Acht Wochen ist es nun her, dass der ehemalige angestellte Seriendarsteller Herr Sandmann das beschauliche Babelsberg bei Potsdam verließ um sich in Springfield/ USA eine neue Existenz aufzubauen. Arbeitskollegen hatten ihm von der Stadt erzählt und ihn neugierig gemacht. Nach einem längeren Prozess des Grübelns hat der überzeugte Single schließlich seine sieben Sachen gepackt, dem RBB nach langjähriger Zusammenarbeit die Kündigung unter der Studiotür durchgeschoben und sich in eins seiner Flugzeuge, nämlich einen alten achtsitzigen IL 62-Nachbau gesetzt. Kurz nach Beginn des Fluges fiel ihm auf, dass niemand daran gedacht hatte, ihm eine Stewardess mitzugeben. Wie auch? Er hatte schließlich niemanden aus seinem alten Team in seine Pläne eingeweiht, das Flugzeug genau genommen entführt.
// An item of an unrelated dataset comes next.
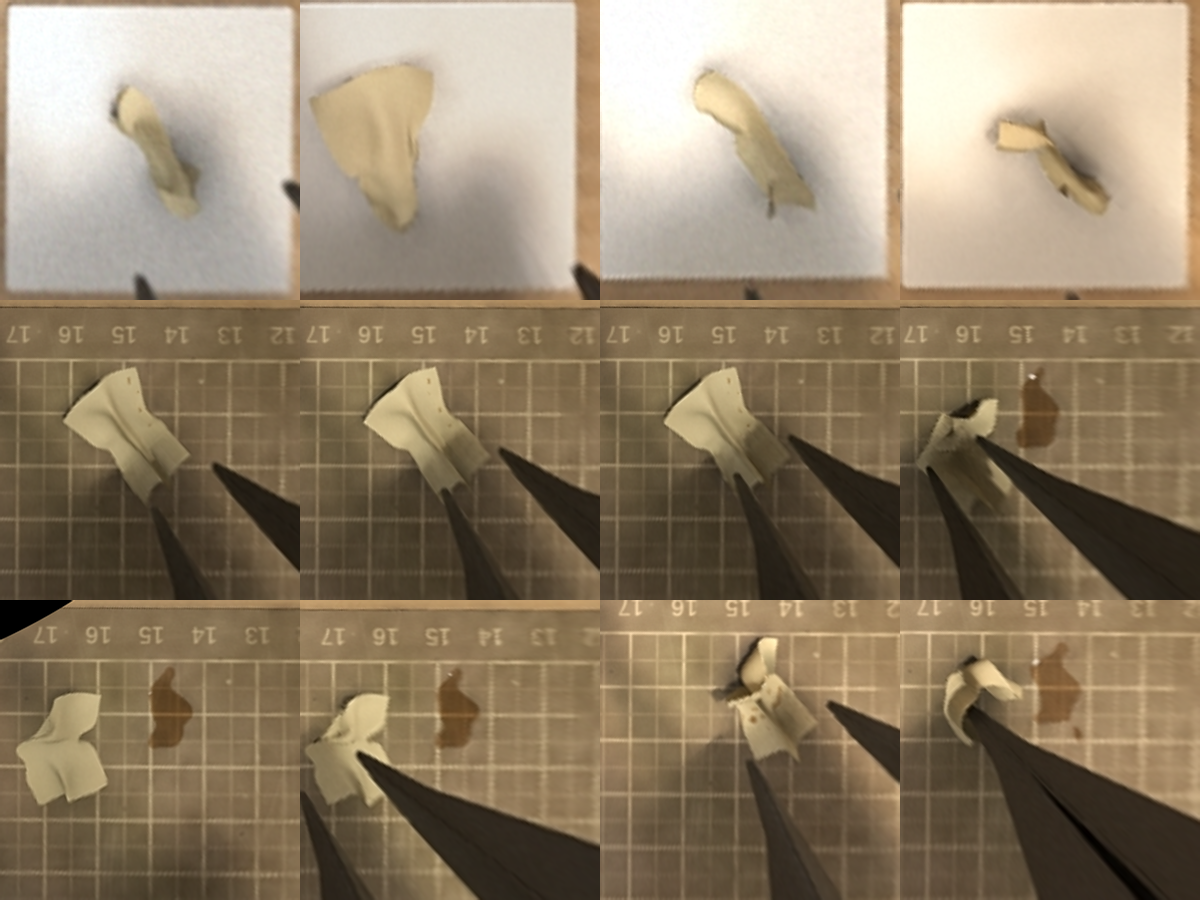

Bis er den amerikanischen Luftraum erreichte, vergingen Stunden, und der bärtige Ostdeutsche war kurz vor dem Verdursten.

O-Ton: Herr Sandmann

Naja, ich hätte mir ja denken können, dass das etwas weiter weg ist, als die ganzen nachgebauten Plastikländer, Papplandschaften und anderen Potemkinschen Dörfer, in die man mich bisher hat reisen lassen. Aber für den Zuschauer wird das ja sowieso dramaturgisch eingekürzt. Damit kenne ich mich als alter Fernsehhase schon aus. Dass ich mir aber nicht mal eine Thermoskanne Kamillentee mitgenommen habe, darüber könnte ich mich schwarz wie Pittiplatsch ärgern. Schließlich hat die Maschine ja einen Autopiloten, da hätte ich mir ja in aller Ruhe mal ein Tässchen eingießen können.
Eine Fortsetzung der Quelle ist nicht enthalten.